Dans l'imagerie de la Grande Guerre, le général Joffre (1852-1931) a bénéficié d'une admiration exceptionnelle, d'un véritable culte, sans doute unique dans l'histoire de la propagande en France. Fils d'un tonnelier de Rivesaltes, le jeune homme entra à l'Ecole polytechnique à 17 ans et en sortit officier du génie. Il accomplit une longue carrière aux colonies, y construisant des voies ferrées, des ponts et des fortifications, ce qui, à première vue, ne le destinait pas vraiment à la fonction suprême dans le conflit qui se préparait avec l'Allemagne.
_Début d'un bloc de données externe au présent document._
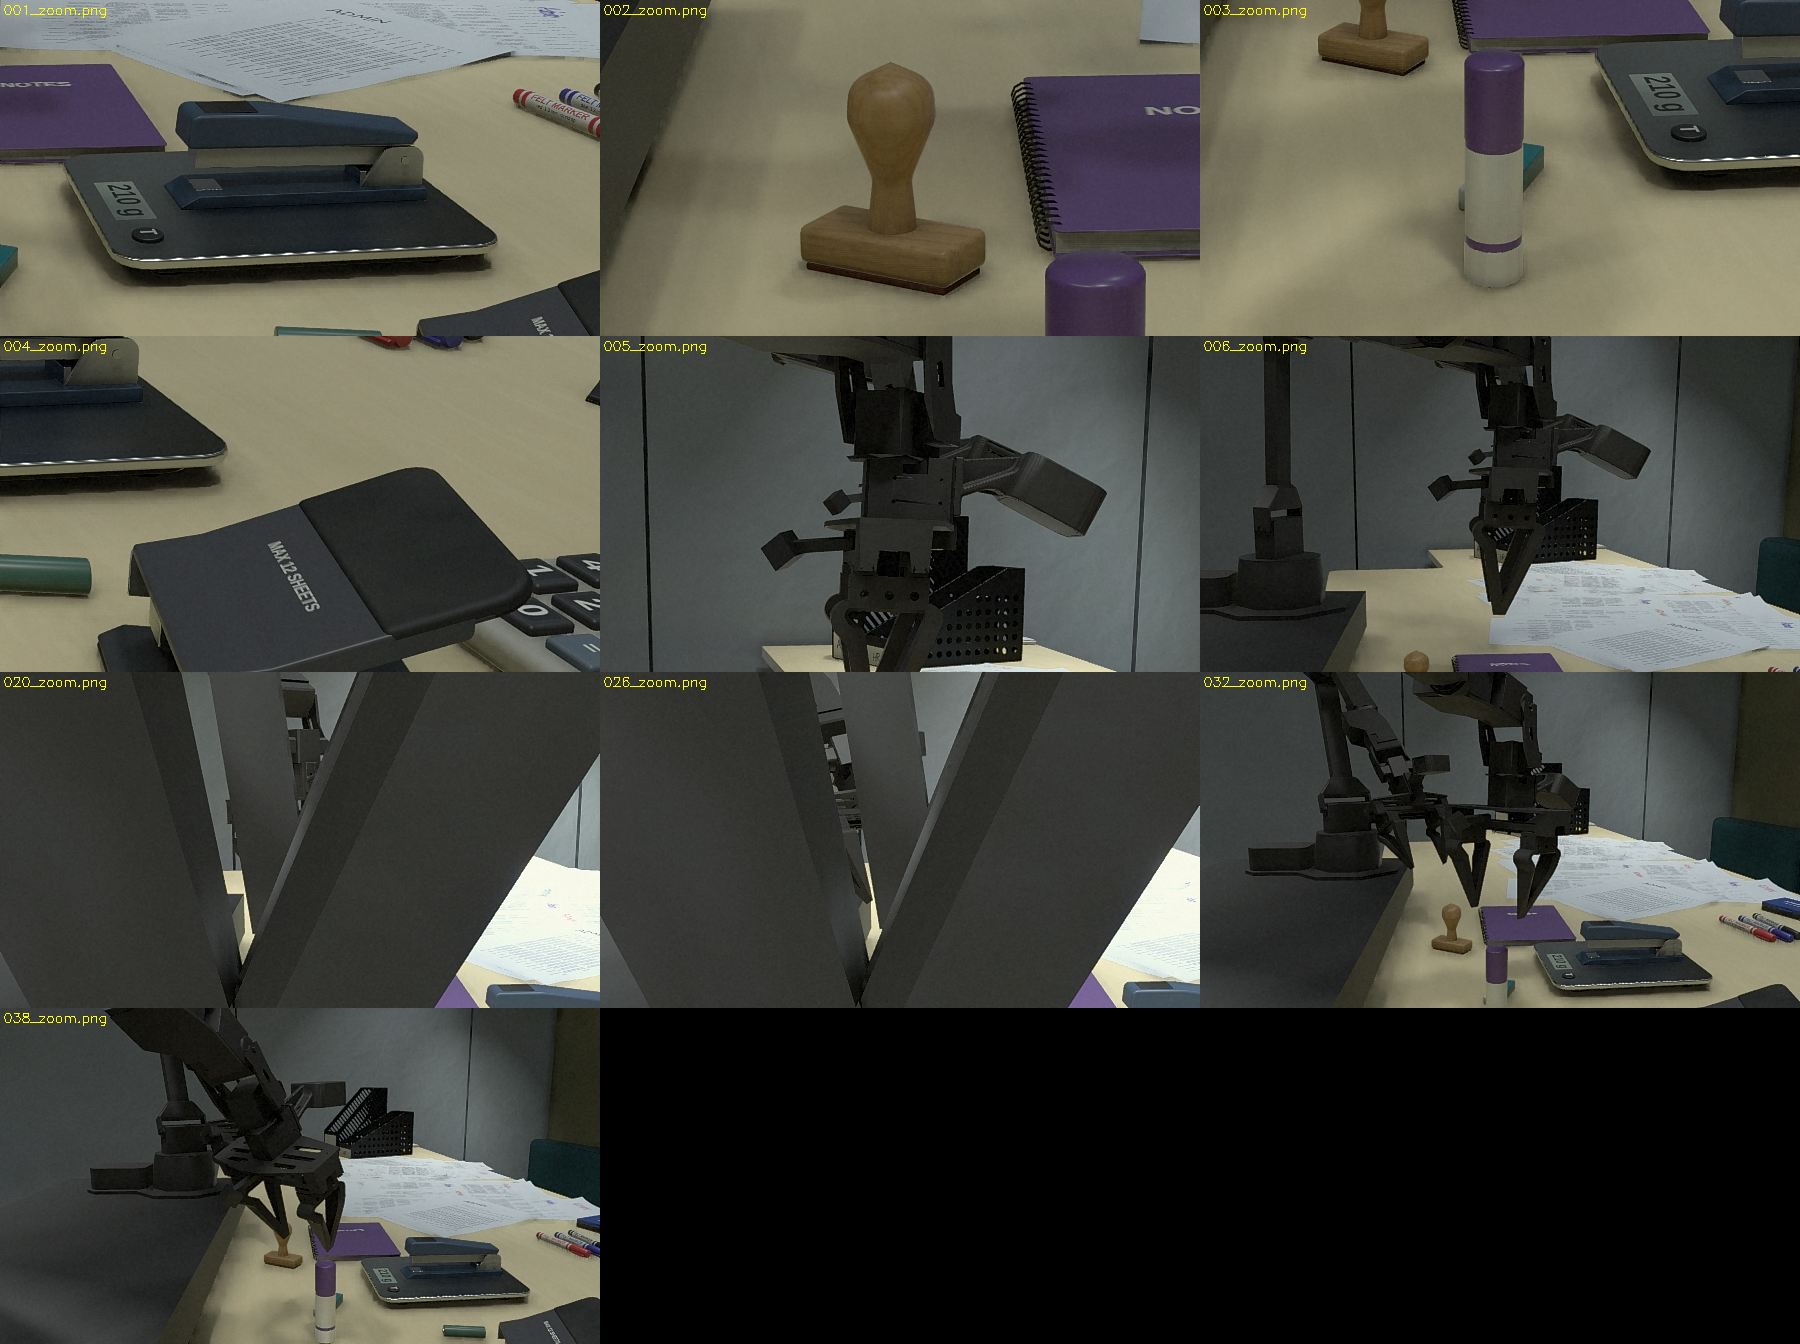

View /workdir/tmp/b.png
Mais ce bon républicain se retrouva chef d'état-major général en 1911, c'est-à-dire commandant en chef en temps de guerre.
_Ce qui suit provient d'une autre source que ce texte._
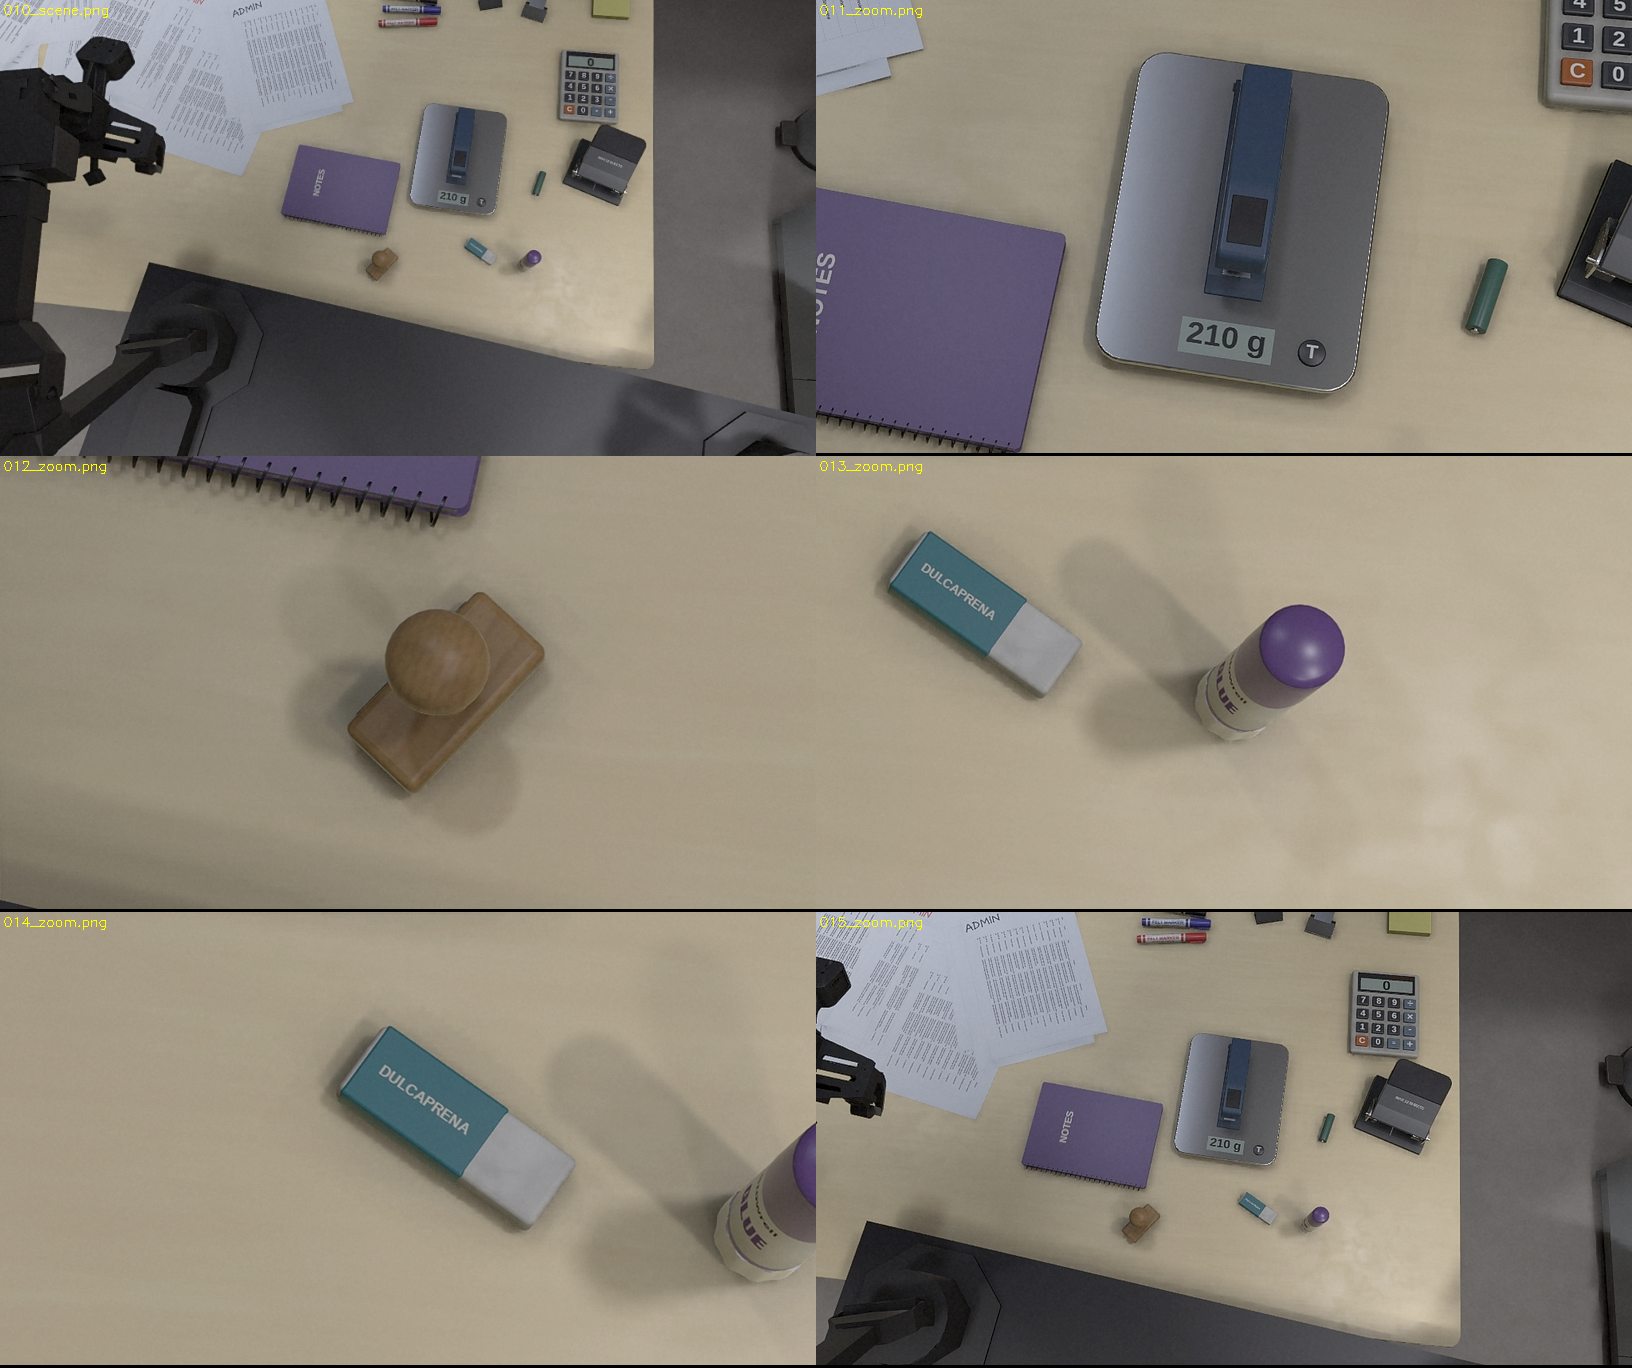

Joffre ne sut prévoir ni l'invasion de la Belgique ni la bataille de frontières du Nord pas plus qu'il ne parvint à élaborer un plan sérieux d'offensive contre la Lorraine allemande en 1914. Mais il remporta, in extremis, la bataille de la Marne et ce titre allait suffire à lui assurer une gloire éternelle. Ce gros homme, à la moustache blanche, toujours d'un calme inébranlable, inspirait confiance, rassurait un peuple traumatisé par les revers successifs et une guerre qui n'en finissait pas. On en fit donc un héros national, digne héritier de Jeanne d'Arc et de Napoléon. Notre Joffre devint aussi J'offre la Victoire et on alla jusqu'à le comparer à Dieu le Père puisqu'il eut droit à un Credo et même à un Pater :
"Notre Père Joffre qui êtes au front,
Que votre Nom soit sanctifié,
Que la Victoire arrive..."
Cette image populaire entretint la confiance des Français, soutint leur moral et, malgré l'éviction du prétendu grand stratège en décembre 1916, le culte du héros persista bien au-delà de la victoire de 1918.